Paper No. 2
Presentation Time: 9:15 AM
DEPOSITIONAL ENVIRONMENT RECONSTRUCTION FROM STRATIGRAPHIC ANALYSIS OF THE MARKAY-TOLI SEDIMENTARY RIFT BASIN, SOUTHERN AFAR DEPRESSION, ETHIOPIA
The strata and fauna preserved within rift basins are excellent archives of both paleoenvironment and climate. This preliminary study provides a local scale paleo-depositional environment reconstruction of the Markay-toli sedimentary rift basin during a critical interval in Pleistocene human evolution when hominins were migrating out of Africa and inhabiting Europe and Asia. Understanding the paleoenvironment allows us to see how habitat changes impacted paleohumans and potentially aided the onset of key human evolutionary events. The Markay-toli rift basin, located in the Ledi-Geraru Research Project area in the southern Afar Depression of Ethiopia (11°18’N, 40°50’E), is a 4km2, north-south striking half-graben that preserves both Oldowan and Achulean style stone tools (none yet in situ) and a diverse faunal assemblage including several small colobine and cercopithecine monkeys and a possible hominin tooth fragment. Preliminary biostratigraphic analyses of the well-preserved vertebrate fossils within the stratigraphy suggest an approximate age within the Early to Middle Pleistocene.
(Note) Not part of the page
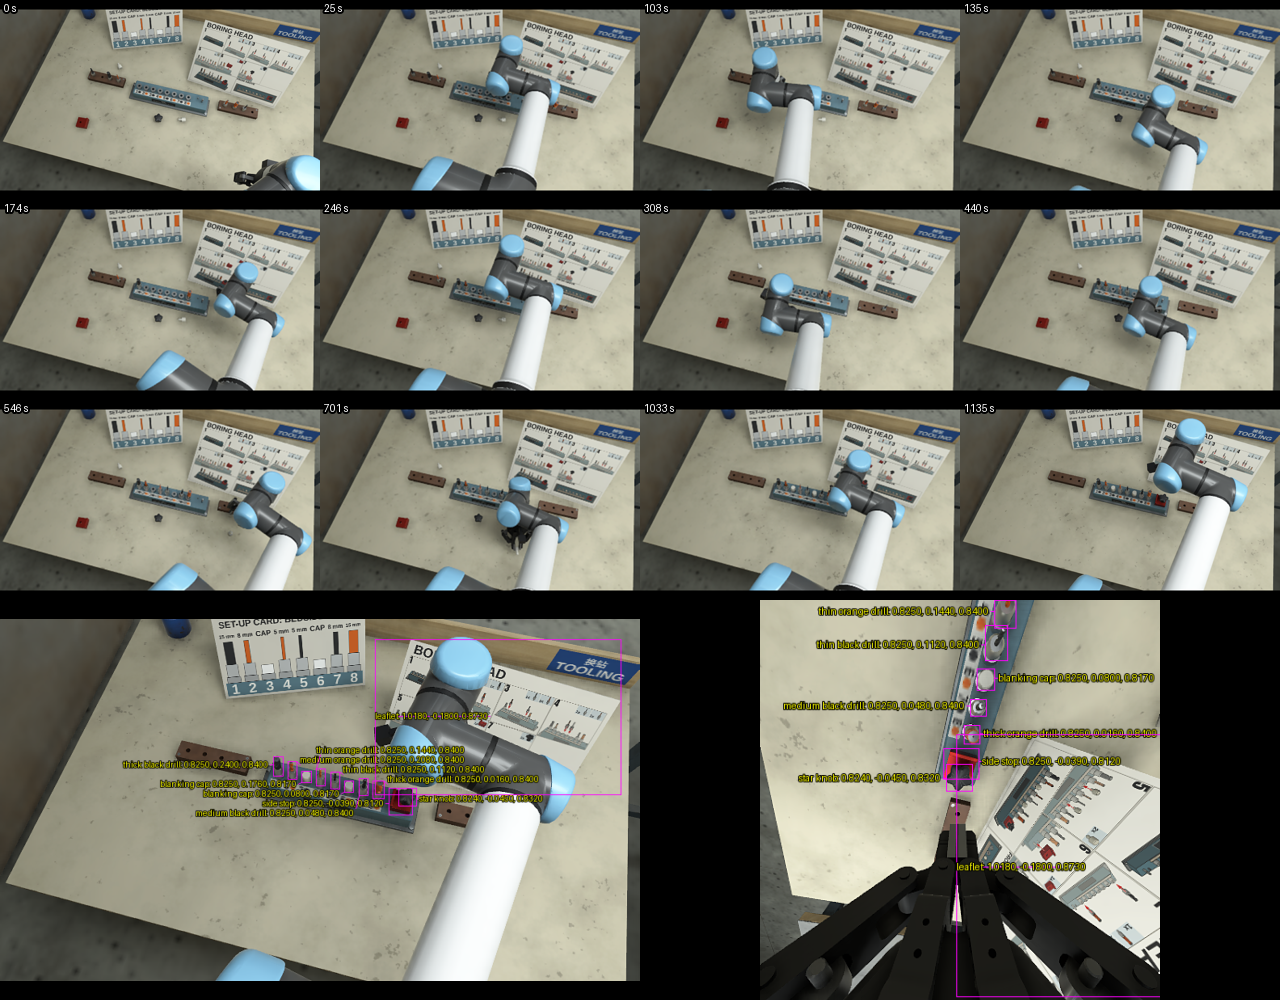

We measured a series of ten, short (5-20 meters) stratigraphic sections at different locations within the basin to characterize facies variations among the northern and southern portions. The northern basin is dominated by a massive gravel of varying thickness (1-5 meters or more) covering approximately a 1 km² area which transitions into alternating beds of silts and clays to the south. Varying degrees of paleosol development and presence of root casts in the clays indicate subaerial exposure suggesting floodplain overbank depositional environment. Lying unconformably above the silt and clay unit in the mid basin are interbedded sands and conglomerates of a moderately high energy alluvial river system. A vitric tephra discontinuously exposed in the mid basin just below the conglomerates may correlate to tephras further to the north and potentially provide a correlated age for the sediments. A northerly and possibly a westerly paleo-fluvial source are indicated by clast imbrications, clast compositions, and cross bedding of sandstones. The generally undeformed basin sediments transition from very coarse to fine to coarse deposits suggesting a dynamic depositional paleolandscape dominated by fluvial systems.